Hi,

I'm not entirely sure I'm reading this right.

Having just read up on how both STP, NTP, and POSIX deal with leap
seconds, it would appear to me that all these systems track leap seconds
and thus as a general rule represent a time approaching the formal UTC
time.  The precise mechanisms used to track leap seconds vary, which may
lead to minor deltas at the time of the actual leap seconds, but
generally, my reading is that all 3 timescales should normally be in
sync and roughly represent the current UTC time.

If an STP and an NTP managed Linux POSIX clock are out of sync by
approximately the number of leap seconds that occurred since 1972, then
the logical conclusion would be that one or the other protocol is not
handling leap seconds properly when setting the POSIX UTC system clock
from the protocol reference clock.

My reading is that NTP handles this transparently by automatically
distributing the leap second information and adjusting the POSIX UTC
time as appropriate.

From reading some STP documentation, it would appear that it requires
that leap seconds be manually managed by the administrator.  If an
administrator were to fail to do so, this might lead to an incorrect STP
reference, leading to an incorrect POSIX UTC clock setting.  On the
other hand, the info I have is a bit sparse, but might suggest that the
actual raw hardware TOD clock maintained by STP is not leap second
corrected, and the leap second correction information is provided
separately, to be applied by the OS.  If the Linux kernel code reading
this clock thinks this hardware clock is actually running at UTC (and
not TAI with some fixed offset), then this might also lead to a 26
second offset problem.

The "right" set of zoneinfo files should (if I read things correctly)
only be used on systems that do not actually run a correct POSIX UTC
clock, but instead run their system clock at a fixed offset of 10
seconds to TAI.  This is not a normal setup. These zoneinfo files should
not be used on a system where the POSIX UTC system clock is managed by a
regular NTP configuration, as this would lead the system to report times
with a constant 26 second offset from UTC, which is undesirable.
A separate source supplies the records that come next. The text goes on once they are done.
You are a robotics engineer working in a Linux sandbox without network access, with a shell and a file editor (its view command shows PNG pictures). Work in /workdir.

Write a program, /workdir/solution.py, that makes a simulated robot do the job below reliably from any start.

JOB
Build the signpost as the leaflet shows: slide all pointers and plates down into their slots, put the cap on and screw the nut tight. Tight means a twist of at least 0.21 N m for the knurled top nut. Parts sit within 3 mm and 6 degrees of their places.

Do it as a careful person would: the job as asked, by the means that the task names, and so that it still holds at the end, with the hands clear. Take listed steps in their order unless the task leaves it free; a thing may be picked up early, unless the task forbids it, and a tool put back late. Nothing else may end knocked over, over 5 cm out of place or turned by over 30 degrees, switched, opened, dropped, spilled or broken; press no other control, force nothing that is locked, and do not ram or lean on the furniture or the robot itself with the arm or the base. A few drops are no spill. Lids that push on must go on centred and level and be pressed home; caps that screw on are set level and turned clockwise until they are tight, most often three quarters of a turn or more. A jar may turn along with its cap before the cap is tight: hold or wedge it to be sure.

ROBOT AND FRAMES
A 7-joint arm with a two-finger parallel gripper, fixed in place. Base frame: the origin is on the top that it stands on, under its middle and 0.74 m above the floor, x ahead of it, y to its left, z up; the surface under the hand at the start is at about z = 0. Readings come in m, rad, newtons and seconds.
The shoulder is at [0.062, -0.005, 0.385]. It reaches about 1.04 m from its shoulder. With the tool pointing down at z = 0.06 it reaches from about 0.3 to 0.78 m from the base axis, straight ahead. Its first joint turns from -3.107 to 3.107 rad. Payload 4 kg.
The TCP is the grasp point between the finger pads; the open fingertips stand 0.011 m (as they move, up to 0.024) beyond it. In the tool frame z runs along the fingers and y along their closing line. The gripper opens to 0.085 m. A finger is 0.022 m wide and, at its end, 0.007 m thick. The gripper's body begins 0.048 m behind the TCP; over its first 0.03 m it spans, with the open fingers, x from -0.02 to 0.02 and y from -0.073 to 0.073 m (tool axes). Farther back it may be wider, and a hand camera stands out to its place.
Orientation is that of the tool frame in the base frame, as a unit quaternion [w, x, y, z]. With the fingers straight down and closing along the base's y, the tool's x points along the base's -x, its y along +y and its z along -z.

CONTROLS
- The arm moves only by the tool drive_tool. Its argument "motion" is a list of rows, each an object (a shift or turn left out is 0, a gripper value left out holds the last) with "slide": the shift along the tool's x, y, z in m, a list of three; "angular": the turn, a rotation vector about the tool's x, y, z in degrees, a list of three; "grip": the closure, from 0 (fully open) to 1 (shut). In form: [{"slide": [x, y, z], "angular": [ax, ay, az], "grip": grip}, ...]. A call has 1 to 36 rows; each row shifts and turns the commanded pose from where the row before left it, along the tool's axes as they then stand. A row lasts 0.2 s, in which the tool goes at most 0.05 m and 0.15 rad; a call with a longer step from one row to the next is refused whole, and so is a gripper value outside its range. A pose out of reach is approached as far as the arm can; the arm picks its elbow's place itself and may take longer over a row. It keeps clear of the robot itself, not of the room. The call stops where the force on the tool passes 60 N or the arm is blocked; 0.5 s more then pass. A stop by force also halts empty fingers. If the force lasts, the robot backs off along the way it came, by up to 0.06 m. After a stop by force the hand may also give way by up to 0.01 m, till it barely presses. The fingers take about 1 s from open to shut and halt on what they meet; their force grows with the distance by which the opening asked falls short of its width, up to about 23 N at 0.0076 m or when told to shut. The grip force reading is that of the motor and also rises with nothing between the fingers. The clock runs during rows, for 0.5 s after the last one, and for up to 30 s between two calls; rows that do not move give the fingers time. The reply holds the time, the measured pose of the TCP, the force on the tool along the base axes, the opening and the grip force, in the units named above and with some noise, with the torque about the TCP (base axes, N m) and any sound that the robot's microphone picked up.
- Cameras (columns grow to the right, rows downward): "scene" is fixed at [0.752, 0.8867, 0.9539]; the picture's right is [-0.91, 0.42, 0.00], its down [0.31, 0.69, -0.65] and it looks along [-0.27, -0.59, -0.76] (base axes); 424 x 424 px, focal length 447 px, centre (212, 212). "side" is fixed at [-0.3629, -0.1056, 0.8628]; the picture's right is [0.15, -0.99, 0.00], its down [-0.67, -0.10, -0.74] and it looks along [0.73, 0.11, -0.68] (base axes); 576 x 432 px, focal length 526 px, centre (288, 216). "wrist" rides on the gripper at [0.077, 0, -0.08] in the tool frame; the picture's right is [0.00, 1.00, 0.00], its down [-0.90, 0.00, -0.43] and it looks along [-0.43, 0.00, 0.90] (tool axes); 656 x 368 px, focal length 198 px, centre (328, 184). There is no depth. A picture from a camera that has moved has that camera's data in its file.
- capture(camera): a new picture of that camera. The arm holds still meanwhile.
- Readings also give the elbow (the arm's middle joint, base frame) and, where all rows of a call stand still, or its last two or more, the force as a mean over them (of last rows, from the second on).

I think it would be good to verify that the Linux POSIX UTC system clock
as managed by STP (which I think simply means linux trusting the
hardware clock to be correct) is indeed running at UTC and not at TAI
with some offset.


Comments and enlightenment welcomed.

Willy

On 07/25/2016 09:04 PM, Robert J Brenneman wrote:
In a heterogeneous environment if your non Z NTP systems are off by roughly
26 seconds compared to your STP managed Z Linux clocks it could be due to
this:
https://access.redhat.com/articles/15145

basically - the default Linux timezone files do not respect leap seconds,
but the long time mainframe operator does and sets up STP correctly.

The fix is to either
1) run NTP on Linux on Z and steer it away from the STP time ( bleh!)
2) or run NTP on the non-Z Linux systems against an NTP server running on
Linux on Z ( hacky and gross )
3) or to tell the non-Z linux systems to account for leap seconds by using
the 'right' zonefiles:
       cp /usr/share/zoneinfo/right/America/Los_Angeles /etc/localtime

be aware that (3) will probably break stuff if you make that setting while
applications are running. It is probably best to shut all applications
down, make the change, reboot, and then start applications back up. Test,
Test more, and Test again.

Additionally - you should probably not use those 'right' zonefiles on a
Linux on Z environment under STP clocking since you don't want to account
for leap seconds twice. That would probably be bad.